Substituent effects on stability, MEP, NBO analysis, and reactivity of 2,2,9,9-tetrahalosilacyclonona-3,5,7-trienylidenes, at density functional theory

Abstract

Cyclonona-3,5,7-trienylidene appears as boat-shaped transition state for having a negative force constant, while its singlet state exhibits less stability than the corresponding triplet state. Succeeding the quest for the largest unsaturated stable carbene-like species, theoretical investigations coupled with suitable isodesmic reactions are used to examine the effects of α,αʹ-tetrahalo groups on the thermodynamic along with kinetic viabilities of nine-membered cyclic silylenes.
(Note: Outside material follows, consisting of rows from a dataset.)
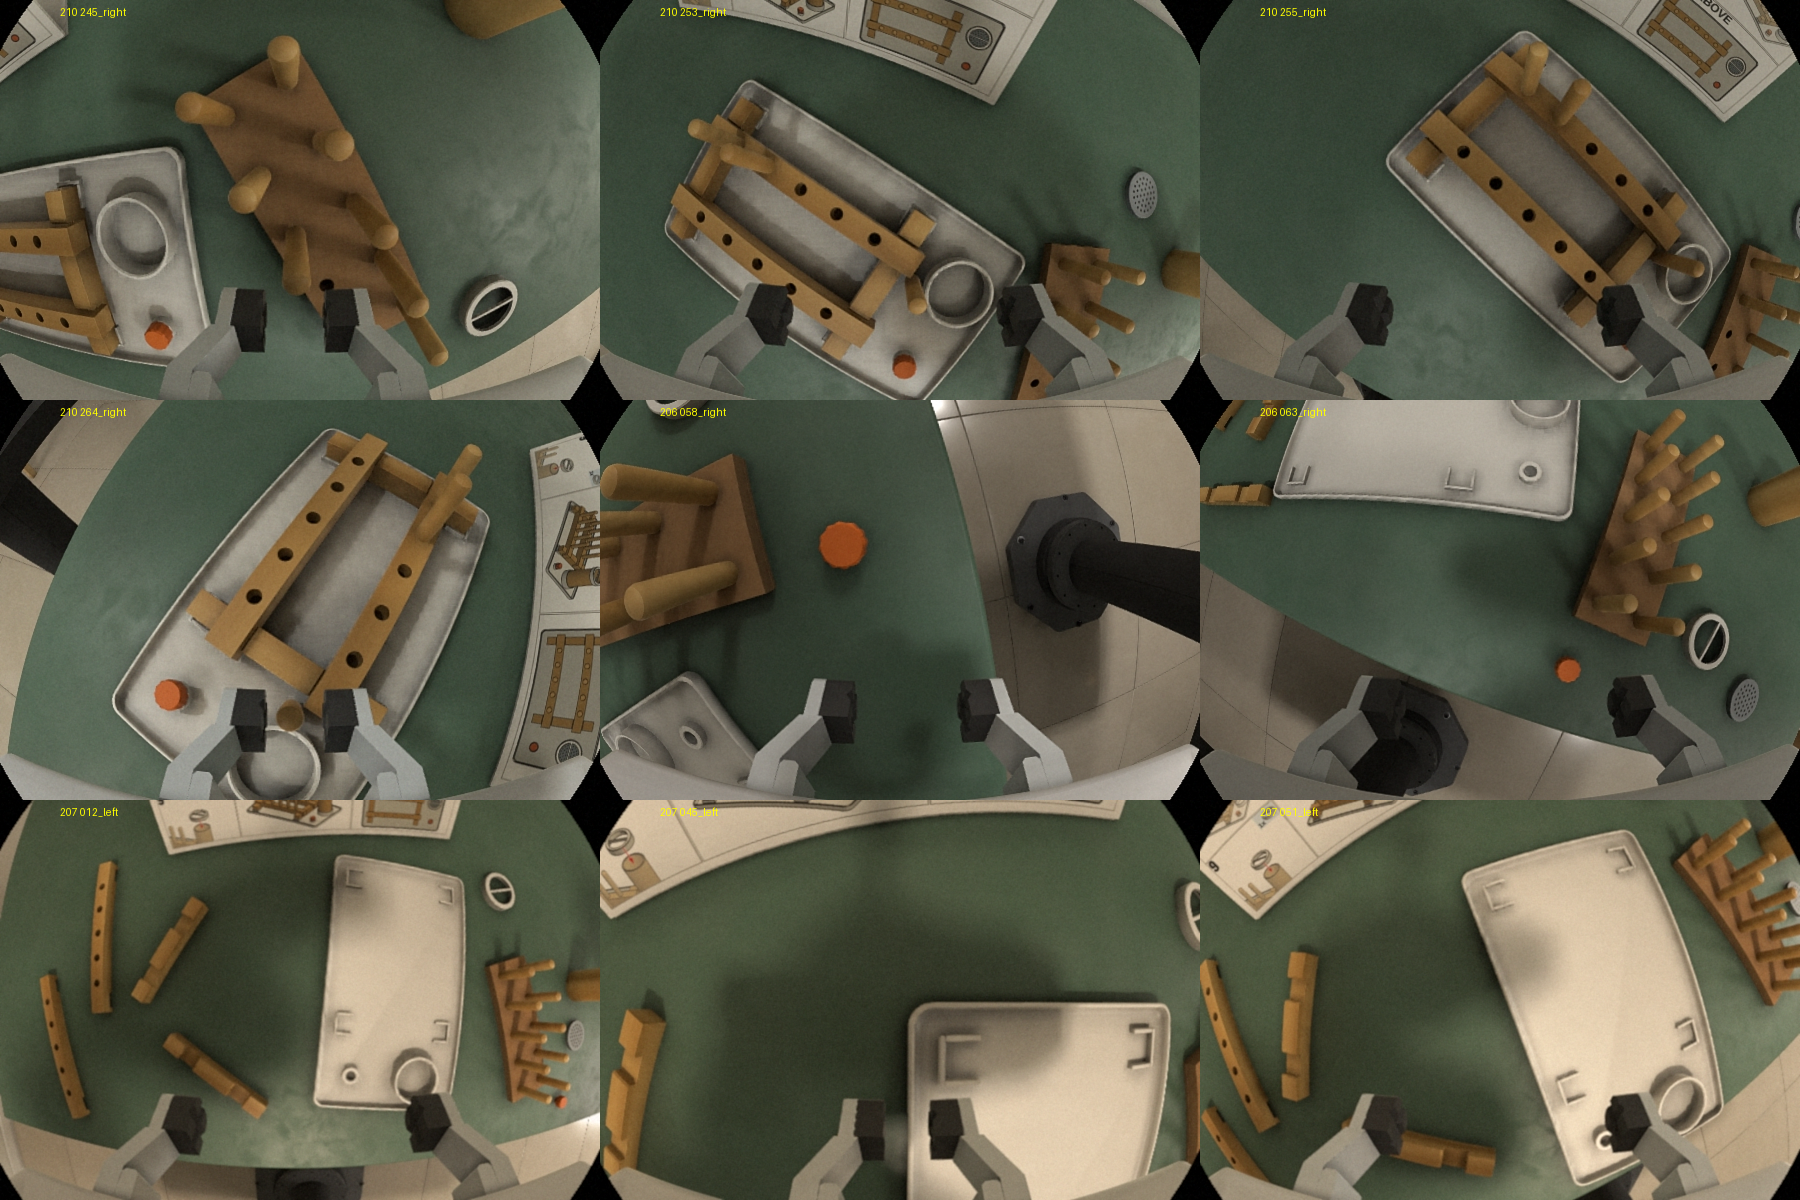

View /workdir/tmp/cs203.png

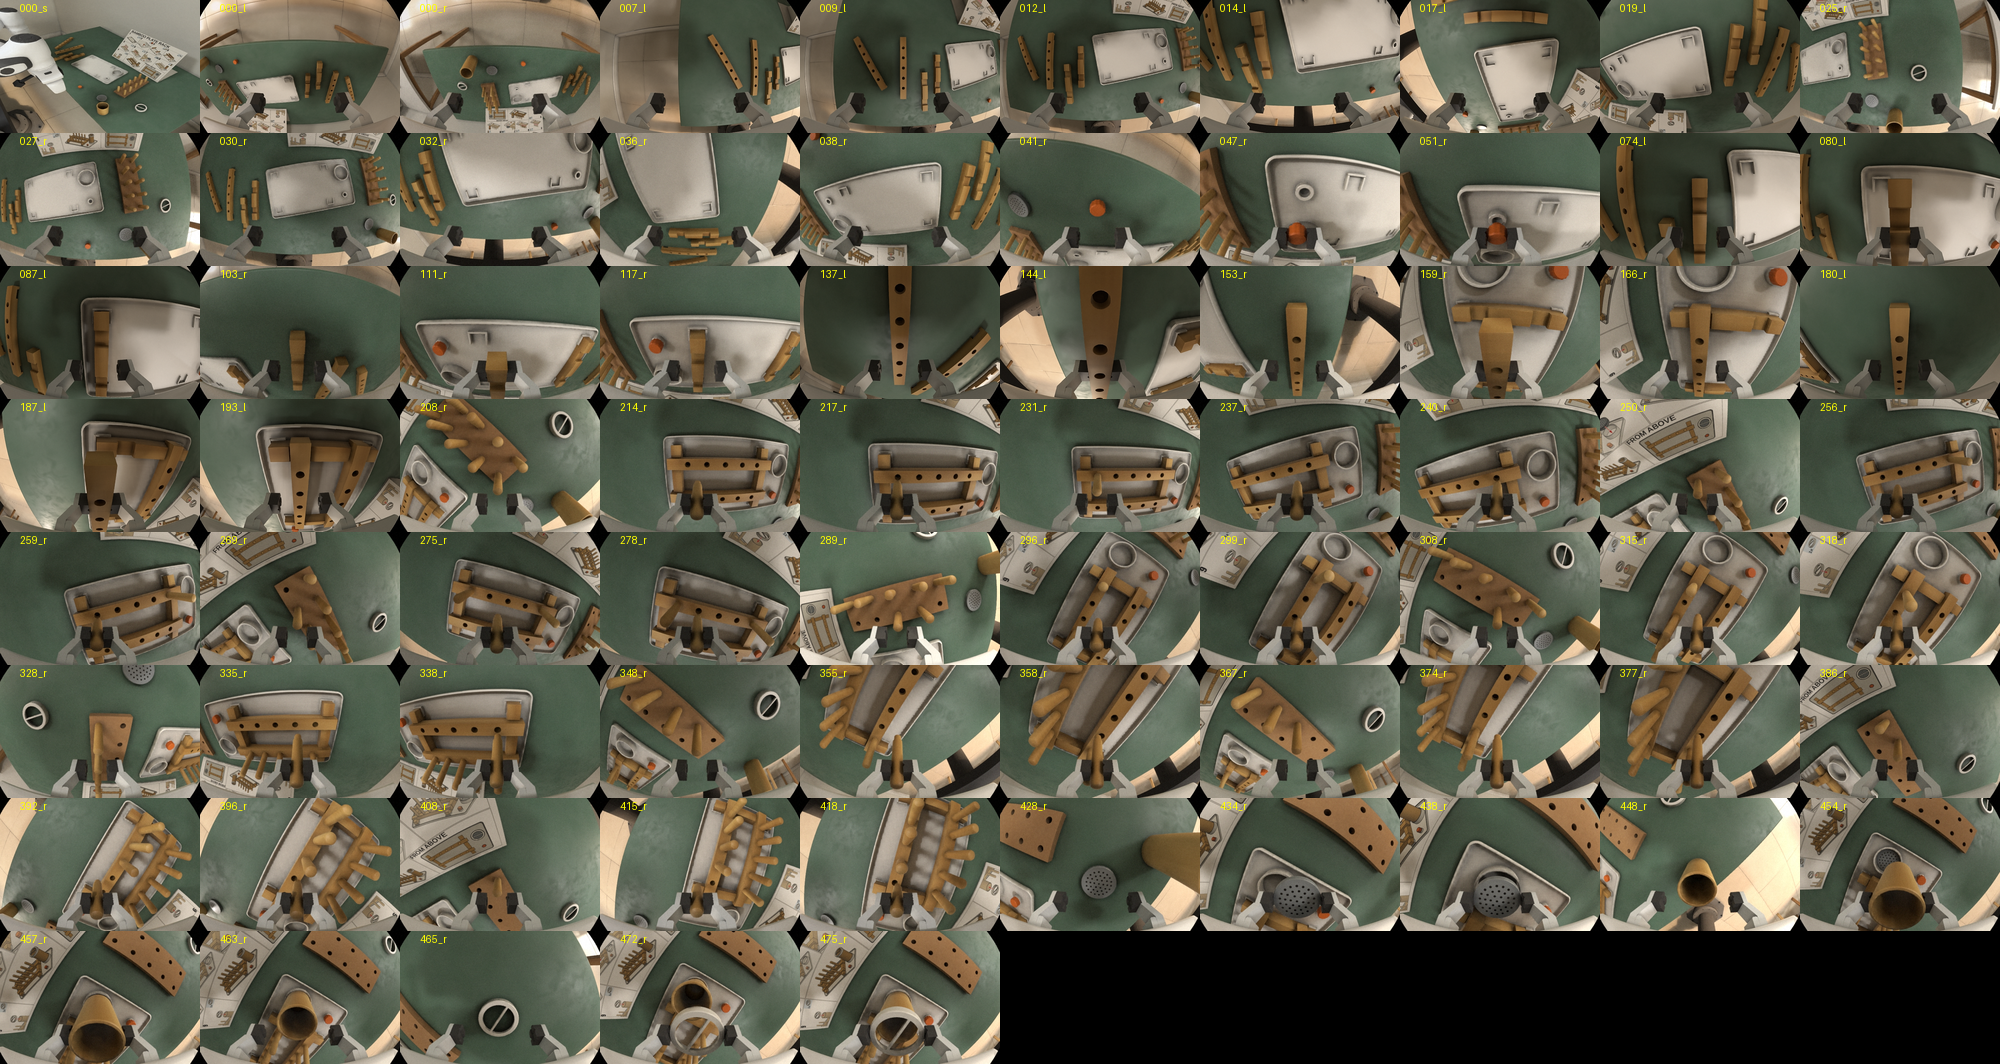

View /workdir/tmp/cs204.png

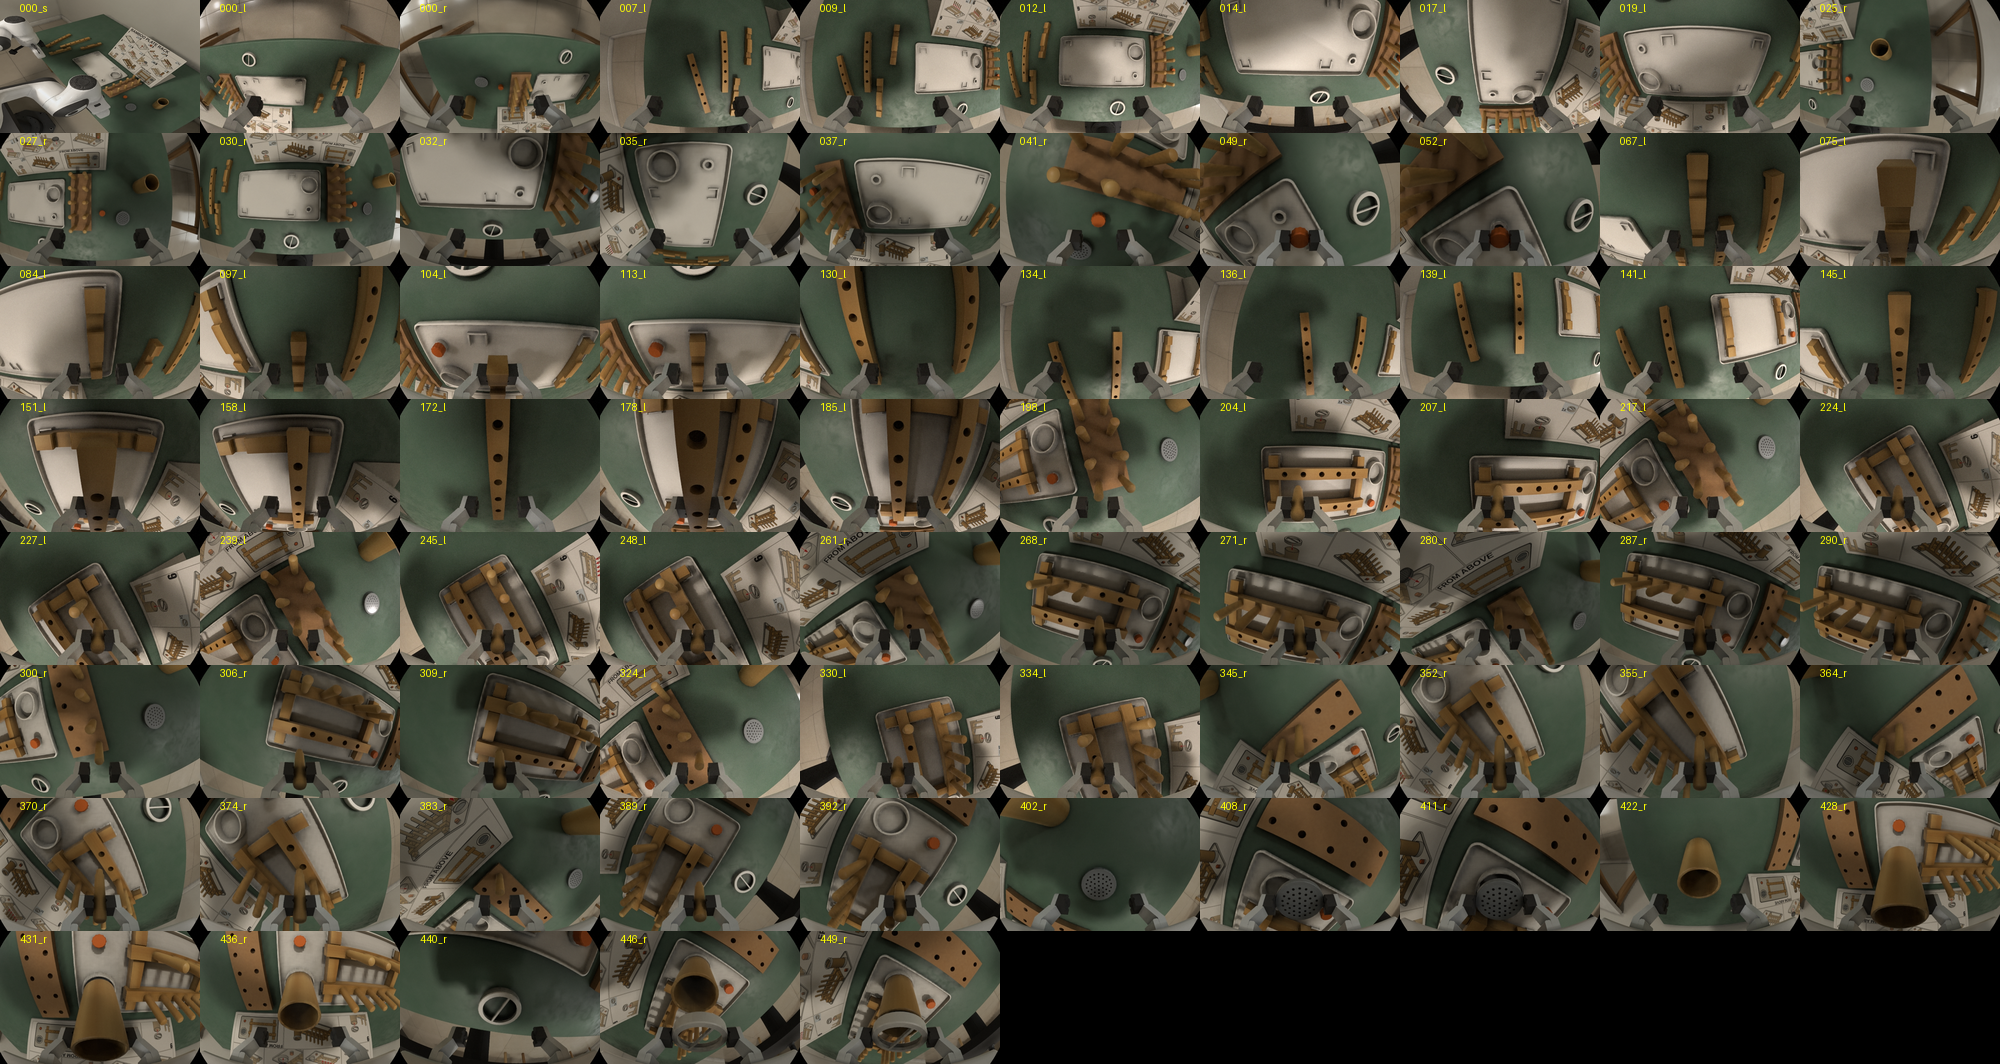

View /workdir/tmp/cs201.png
All the singlet and triplet silylenes appear as boat-shaped minima for having positive force constants on their potential energy surfaces and singlet states emerge as ground state, exhibiting more stability than their corresponding triplet states. The order of stability estimated by singlet (S)–triplet (T) energy separation (ΔES–T = ET − ES) emerges as α,αʹ-tetrahydrocarbene < α,αʹ-tetrahydrosilylene < α,αʹ-tetrafluorosilylene < α,αʹ-tetraiodosilylene < α,αʹ-tetrachlorosilylene < α,αʹ-tetrabromosilylene. This research specifies band gap (ΔEHOMO–LUMO) of scrutinized silylenes with this order. Hence, singlet 2,2,9,9-tetrabromosilacyclonona-3,5,7-trienylidene exists as the most stable species. From both thermodynamic and kinetic points of view, this species is more stable than synthesized silylene by Kira. It shows the highest heat of dehydrogenation through isodesmic reaction. The NBO analysis provides significant evidences for the stability of it through positive hyperconjugation, negative hyperconjugation, as well as mesomeric effects.